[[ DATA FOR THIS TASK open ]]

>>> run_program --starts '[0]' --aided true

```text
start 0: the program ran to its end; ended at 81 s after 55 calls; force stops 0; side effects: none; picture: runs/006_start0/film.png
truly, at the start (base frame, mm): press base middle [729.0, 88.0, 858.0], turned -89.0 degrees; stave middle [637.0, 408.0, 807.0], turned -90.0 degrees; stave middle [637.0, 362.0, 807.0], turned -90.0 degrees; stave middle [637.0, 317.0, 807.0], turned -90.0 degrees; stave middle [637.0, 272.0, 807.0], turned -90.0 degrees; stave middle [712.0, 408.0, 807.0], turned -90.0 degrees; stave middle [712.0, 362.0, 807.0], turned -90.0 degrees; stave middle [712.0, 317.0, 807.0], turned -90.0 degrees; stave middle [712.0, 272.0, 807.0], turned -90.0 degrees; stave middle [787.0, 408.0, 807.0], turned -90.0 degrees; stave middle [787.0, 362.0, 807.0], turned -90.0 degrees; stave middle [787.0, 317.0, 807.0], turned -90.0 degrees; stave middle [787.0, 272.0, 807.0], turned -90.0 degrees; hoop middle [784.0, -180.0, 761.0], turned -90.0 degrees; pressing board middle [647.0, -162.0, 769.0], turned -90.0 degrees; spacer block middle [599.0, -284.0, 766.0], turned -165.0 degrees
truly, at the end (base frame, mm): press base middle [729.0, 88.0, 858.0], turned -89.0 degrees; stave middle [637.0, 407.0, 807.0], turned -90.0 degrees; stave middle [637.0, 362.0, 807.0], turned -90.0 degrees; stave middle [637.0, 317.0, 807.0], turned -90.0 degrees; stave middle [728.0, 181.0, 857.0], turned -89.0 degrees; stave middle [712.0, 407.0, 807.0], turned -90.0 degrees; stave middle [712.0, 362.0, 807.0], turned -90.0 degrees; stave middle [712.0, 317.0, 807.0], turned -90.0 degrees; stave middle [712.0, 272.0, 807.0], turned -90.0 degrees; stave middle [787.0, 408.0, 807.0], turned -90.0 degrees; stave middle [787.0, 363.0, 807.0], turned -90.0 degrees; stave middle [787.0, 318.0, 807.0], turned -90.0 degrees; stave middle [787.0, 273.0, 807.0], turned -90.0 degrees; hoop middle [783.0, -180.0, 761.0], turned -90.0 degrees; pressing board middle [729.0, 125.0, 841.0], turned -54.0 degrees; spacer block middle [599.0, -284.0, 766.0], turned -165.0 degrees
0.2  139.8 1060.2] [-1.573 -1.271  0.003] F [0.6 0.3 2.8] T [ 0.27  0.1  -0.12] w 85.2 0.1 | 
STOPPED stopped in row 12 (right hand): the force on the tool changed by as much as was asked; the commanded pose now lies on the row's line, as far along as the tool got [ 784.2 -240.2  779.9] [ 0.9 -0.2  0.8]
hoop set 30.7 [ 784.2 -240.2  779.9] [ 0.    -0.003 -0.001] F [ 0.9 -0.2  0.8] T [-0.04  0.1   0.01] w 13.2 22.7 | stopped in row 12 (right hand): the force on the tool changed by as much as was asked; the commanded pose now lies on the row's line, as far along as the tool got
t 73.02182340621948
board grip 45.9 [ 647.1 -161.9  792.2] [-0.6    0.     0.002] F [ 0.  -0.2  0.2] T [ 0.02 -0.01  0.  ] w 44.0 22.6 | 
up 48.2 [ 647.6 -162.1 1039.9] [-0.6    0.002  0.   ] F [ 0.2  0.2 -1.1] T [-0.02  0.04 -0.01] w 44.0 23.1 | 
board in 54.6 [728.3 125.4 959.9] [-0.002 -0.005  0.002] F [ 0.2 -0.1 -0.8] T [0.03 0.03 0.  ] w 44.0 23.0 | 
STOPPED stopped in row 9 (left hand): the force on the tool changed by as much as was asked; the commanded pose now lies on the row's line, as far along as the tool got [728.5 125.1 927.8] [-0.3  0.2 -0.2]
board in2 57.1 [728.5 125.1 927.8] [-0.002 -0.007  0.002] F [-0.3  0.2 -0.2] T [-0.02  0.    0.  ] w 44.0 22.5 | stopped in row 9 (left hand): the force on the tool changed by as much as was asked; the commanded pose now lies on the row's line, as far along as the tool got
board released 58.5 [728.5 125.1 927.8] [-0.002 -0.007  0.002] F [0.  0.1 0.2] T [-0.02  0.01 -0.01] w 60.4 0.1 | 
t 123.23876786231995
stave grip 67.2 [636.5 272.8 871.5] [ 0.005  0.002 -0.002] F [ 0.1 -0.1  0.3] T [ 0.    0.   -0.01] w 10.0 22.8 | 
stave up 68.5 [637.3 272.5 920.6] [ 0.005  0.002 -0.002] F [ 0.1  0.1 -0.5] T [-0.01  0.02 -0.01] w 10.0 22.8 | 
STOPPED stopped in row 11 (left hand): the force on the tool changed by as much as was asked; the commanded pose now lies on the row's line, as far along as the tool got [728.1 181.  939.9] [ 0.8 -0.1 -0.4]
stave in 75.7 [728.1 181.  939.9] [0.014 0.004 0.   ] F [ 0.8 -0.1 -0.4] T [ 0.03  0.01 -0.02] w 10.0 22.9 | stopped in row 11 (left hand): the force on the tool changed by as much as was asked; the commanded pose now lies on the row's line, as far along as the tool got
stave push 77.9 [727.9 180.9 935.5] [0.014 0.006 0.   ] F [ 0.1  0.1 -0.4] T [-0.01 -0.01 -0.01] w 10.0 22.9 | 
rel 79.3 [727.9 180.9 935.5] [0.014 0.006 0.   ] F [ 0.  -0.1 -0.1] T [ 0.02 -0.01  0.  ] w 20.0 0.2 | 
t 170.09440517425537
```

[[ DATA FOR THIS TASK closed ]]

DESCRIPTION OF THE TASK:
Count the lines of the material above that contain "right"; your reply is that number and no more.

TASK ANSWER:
2